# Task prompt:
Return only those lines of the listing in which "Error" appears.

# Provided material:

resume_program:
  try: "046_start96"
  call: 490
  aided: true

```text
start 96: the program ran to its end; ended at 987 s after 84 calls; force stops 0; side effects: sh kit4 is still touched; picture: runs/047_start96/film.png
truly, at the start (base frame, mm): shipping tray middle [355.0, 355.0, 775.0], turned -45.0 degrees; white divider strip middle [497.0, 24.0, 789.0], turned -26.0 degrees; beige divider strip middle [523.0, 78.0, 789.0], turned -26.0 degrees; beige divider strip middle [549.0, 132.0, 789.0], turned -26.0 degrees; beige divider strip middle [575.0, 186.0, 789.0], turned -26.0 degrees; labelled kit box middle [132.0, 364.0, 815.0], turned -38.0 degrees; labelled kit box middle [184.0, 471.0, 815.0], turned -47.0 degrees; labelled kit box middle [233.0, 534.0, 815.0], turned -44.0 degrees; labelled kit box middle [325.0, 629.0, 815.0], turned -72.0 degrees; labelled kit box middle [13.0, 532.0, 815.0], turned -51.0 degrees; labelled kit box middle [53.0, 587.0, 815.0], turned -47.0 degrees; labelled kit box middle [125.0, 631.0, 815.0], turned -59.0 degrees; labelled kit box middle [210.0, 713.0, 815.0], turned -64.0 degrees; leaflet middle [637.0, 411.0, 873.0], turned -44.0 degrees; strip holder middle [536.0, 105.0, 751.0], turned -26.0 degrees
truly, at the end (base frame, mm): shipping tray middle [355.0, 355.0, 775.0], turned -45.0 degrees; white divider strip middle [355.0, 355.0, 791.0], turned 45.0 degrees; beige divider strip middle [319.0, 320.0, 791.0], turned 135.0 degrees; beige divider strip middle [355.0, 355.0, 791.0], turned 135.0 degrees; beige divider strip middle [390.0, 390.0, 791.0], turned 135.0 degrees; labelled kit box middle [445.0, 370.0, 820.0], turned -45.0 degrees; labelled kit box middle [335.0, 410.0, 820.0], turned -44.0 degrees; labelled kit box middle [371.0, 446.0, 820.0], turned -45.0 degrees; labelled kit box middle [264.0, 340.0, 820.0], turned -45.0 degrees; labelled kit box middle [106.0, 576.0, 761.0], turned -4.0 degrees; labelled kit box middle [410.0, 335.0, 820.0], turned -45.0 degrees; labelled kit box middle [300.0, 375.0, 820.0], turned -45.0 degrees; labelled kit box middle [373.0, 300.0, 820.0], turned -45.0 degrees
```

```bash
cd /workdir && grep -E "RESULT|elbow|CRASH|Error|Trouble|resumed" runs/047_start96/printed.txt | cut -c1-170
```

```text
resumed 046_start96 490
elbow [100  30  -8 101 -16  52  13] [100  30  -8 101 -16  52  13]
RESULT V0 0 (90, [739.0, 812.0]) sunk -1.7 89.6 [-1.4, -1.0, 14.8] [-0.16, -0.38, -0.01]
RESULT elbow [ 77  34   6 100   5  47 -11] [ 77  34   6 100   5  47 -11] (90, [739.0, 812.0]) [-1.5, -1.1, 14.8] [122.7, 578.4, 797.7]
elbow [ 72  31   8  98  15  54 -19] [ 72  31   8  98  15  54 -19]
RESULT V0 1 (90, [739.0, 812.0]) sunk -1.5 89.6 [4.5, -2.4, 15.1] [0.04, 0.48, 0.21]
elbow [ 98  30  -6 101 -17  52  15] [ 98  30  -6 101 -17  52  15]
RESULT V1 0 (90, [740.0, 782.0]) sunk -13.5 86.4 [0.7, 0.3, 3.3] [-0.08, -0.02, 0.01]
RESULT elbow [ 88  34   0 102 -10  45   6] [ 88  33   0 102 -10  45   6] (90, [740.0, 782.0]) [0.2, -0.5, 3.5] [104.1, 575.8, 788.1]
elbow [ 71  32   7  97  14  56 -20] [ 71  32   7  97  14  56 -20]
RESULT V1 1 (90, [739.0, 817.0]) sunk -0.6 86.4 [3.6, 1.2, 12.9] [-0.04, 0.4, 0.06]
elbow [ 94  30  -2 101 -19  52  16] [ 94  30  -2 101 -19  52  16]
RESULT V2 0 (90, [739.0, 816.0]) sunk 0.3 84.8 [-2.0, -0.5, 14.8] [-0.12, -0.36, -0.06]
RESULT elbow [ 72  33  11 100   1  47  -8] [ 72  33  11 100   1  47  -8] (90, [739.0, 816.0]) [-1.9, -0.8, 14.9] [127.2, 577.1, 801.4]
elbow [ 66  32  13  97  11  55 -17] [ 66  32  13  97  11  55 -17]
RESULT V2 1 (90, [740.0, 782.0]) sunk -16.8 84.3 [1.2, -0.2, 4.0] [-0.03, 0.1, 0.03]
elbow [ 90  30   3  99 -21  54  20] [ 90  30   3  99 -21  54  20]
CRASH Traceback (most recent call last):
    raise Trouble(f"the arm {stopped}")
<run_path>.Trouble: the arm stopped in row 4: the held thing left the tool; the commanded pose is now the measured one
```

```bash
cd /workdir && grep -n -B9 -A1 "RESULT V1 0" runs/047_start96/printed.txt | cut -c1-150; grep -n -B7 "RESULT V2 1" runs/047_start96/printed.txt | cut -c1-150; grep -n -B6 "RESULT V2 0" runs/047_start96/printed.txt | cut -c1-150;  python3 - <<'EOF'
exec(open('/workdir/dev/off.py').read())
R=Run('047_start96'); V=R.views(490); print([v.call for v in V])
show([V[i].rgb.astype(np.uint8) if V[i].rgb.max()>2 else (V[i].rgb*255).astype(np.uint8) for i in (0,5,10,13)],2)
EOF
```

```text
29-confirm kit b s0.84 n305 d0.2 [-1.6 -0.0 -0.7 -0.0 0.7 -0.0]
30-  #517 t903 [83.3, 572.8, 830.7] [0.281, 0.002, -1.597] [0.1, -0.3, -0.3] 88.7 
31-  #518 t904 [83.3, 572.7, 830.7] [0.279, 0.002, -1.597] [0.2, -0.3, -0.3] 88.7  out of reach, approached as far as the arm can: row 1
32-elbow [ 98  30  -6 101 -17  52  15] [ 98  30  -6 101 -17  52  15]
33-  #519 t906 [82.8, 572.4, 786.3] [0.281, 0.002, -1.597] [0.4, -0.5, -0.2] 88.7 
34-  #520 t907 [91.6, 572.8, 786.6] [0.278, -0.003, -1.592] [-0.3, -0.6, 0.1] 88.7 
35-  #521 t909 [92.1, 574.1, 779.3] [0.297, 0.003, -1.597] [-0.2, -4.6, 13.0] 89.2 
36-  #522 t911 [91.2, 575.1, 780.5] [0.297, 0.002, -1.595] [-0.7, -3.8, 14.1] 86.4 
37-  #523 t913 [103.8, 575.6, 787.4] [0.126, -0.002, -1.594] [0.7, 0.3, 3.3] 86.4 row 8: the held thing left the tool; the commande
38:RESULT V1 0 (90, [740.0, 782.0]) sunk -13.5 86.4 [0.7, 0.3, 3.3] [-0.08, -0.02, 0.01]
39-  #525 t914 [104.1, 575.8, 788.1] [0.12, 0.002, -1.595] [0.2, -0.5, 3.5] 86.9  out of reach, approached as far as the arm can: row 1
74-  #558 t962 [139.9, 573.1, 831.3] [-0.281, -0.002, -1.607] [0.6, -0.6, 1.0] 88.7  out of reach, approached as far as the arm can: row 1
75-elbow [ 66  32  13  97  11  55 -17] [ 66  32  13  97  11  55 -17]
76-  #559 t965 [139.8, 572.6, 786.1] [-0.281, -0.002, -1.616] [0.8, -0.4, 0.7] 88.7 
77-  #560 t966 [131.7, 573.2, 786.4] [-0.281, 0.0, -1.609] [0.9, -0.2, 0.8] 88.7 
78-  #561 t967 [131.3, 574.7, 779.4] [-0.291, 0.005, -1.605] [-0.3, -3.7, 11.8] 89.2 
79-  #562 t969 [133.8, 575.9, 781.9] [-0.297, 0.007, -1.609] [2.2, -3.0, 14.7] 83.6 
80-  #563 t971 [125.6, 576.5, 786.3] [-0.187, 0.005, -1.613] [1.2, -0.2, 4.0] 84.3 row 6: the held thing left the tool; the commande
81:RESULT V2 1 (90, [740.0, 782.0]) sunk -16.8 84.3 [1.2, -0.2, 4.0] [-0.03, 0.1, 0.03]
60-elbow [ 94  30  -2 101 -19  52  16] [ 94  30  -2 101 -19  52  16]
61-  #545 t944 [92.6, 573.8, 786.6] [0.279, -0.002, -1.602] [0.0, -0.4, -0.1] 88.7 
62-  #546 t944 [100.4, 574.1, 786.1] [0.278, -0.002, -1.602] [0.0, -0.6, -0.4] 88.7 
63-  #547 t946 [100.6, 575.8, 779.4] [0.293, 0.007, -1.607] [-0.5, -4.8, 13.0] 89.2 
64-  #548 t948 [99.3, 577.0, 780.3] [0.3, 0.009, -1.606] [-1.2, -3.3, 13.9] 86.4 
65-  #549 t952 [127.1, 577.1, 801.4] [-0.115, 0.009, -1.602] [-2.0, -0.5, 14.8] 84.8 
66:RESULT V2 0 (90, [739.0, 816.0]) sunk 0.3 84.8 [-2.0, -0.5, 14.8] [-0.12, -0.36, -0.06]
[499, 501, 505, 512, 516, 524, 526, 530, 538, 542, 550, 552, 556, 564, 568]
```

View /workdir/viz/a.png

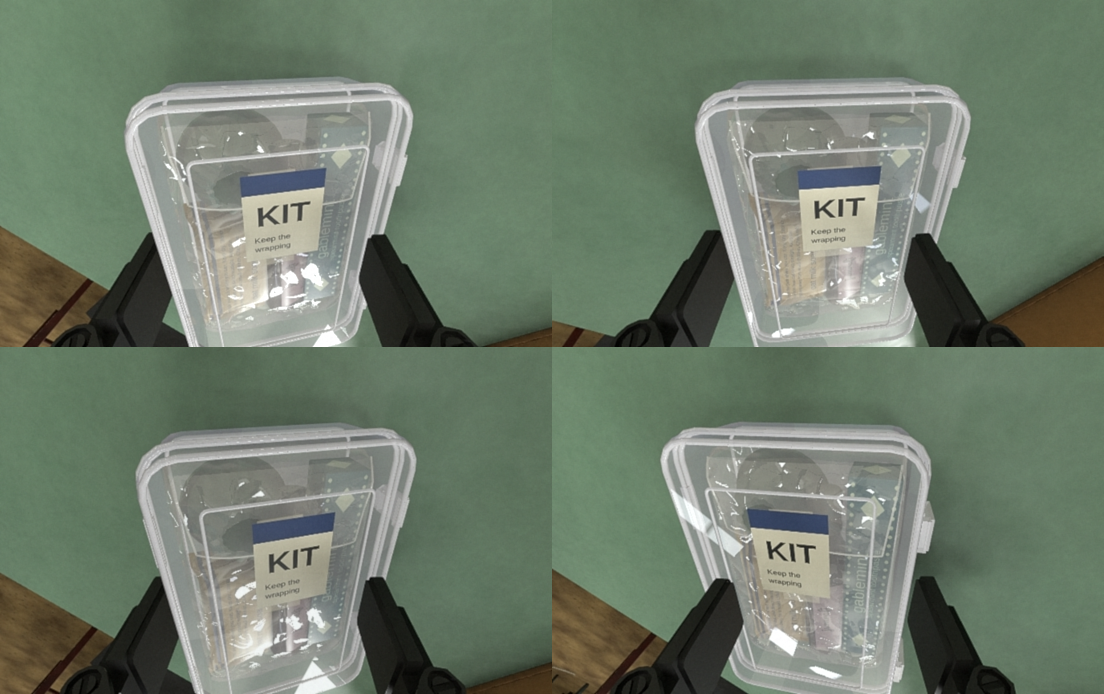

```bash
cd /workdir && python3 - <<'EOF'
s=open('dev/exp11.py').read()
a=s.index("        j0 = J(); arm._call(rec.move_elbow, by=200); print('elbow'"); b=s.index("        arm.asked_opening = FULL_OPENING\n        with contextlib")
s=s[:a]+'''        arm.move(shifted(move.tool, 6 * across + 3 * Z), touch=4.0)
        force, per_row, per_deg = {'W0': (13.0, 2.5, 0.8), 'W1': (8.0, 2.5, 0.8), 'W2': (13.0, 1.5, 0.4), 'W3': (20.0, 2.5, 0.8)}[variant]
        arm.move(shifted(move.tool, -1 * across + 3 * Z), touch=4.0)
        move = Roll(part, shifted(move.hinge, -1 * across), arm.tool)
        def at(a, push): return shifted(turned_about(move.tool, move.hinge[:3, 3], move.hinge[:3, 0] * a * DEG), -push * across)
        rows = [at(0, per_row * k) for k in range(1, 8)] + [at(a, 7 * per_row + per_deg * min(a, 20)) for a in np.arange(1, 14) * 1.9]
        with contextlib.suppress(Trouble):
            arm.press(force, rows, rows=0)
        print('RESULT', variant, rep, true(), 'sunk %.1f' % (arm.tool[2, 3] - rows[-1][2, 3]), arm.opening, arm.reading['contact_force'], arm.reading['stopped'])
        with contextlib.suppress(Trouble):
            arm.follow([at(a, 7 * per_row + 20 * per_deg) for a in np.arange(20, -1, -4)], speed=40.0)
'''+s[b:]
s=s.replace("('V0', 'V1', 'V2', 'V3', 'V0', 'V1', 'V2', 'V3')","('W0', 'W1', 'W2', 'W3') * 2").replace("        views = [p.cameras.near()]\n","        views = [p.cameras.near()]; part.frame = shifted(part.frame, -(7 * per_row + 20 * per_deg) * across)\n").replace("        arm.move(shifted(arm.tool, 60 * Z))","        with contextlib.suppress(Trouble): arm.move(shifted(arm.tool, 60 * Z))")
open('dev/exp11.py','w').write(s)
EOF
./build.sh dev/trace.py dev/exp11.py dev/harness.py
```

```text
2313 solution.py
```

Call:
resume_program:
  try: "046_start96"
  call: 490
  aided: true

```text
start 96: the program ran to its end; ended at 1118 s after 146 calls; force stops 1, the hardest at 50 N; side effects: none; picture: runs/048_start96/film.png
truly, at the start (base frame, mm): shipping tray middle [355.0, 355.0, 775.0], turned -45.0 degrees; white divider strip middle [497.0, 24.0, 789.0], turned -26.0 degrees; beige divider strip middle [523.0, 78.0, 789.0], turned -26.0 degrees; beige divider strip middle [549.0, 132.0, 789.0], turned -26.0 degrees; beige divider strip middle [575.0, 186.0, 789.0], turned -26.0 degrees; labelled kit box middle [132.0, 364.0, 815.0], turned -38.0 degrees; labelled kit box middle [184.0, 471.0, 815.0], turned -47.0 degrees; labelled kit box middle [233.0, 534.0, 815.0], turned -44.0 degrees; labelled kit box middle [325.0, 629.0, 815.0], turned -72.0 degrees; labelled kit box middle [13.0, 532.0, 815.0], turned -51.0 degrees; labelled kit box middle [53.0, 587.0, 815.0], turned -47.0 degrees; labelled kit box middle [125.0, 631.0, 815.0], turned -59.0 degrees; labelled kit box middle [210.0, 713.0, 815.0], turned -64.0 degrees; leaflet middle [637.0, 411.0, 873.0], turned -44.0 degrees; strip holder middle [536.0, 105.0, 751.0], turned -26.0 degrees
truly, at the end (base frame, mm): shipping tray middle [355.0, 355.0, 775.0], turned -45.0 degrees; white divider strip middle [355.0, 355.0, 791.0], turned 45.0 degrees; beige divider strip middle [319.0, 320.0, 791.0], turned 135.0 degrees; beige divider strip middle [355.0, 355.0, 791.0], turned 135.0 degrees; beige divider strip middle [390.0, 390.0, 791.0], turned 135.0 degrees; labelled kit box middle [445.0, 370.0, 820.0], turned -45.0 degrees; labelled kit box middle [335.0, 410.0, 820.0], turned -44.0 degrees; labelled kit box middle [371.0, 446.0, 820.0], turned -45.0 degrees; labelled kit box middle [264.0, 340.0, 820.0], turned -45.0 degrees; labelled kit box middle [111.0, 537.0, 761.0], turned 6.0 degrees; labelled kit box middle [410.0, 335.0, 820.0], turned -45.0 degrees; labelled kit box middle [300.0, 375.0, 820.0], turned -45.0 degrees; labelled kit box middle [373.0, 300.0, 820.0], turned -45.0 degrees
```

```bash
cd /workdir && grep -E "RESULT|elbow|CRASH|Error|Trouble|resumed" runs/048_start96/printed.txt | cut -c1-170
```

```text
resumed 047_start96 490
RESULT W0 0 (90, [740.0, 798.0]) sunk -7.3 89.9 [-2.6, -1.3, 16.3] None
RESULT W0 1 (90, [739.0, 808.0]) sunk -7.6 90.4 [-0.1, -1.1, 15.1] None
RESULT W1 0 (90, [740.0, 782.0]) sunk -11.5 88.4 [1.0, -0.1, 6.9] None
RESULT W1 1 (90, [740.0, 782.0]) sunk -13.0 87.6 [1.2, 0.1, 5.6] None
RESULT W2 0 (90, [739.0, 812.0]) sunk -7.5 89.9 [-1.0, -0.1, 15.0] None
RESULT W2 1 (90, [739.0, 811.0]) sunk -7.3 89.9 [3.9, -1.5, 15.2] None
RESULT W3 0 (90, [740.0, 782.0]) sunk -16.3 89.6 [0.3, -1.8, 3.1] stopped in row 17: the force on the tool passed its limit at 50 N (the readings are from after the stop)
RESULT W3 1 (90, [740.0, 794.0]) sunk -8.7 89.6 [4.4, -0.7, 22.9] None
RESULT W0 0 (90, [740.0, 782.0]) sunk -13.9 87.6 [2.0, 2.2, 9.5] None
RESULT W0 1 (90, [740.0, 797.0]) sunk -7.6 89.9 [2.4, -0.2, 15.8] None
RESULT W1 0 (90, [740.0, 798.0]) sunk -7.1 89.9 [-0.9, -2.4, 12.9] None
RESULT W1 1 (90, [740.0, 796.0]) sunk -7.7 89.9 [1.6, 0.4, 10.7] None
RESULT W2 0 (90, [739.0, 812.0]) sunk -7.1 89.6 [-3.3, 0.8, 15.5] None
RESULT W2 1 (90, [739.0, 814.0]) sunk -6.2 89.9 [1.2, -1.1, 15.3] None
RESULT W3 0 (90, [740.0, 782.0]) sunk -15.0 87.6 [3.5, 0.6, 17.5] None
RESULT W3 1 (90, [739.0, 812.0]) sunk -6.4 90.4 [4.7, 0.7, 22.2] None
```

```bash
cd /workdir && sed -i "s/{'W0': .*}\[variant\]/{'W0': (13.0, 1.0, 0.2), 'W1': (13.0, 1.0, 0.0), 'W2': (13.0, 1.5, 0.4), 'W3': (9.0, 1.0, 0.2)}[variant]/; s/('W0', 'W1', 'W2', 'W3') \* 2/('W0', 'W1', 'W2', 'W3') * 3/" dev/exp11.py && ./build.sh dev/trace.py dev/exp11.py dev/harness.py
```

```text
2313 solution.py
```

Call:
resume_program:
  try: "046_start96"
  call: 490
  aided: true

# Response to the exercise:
cd /workdir && grep -E "RESULT|elbow|CRASH|Error|Trouble|resumed" runs/047_start96/printed.txt | cut -c1-170
cd /workdir && grep -E "RESULT|elbow|CRASH|Error|Trouble|resumed" runs/048_start96/printed.txt | cut -c1-170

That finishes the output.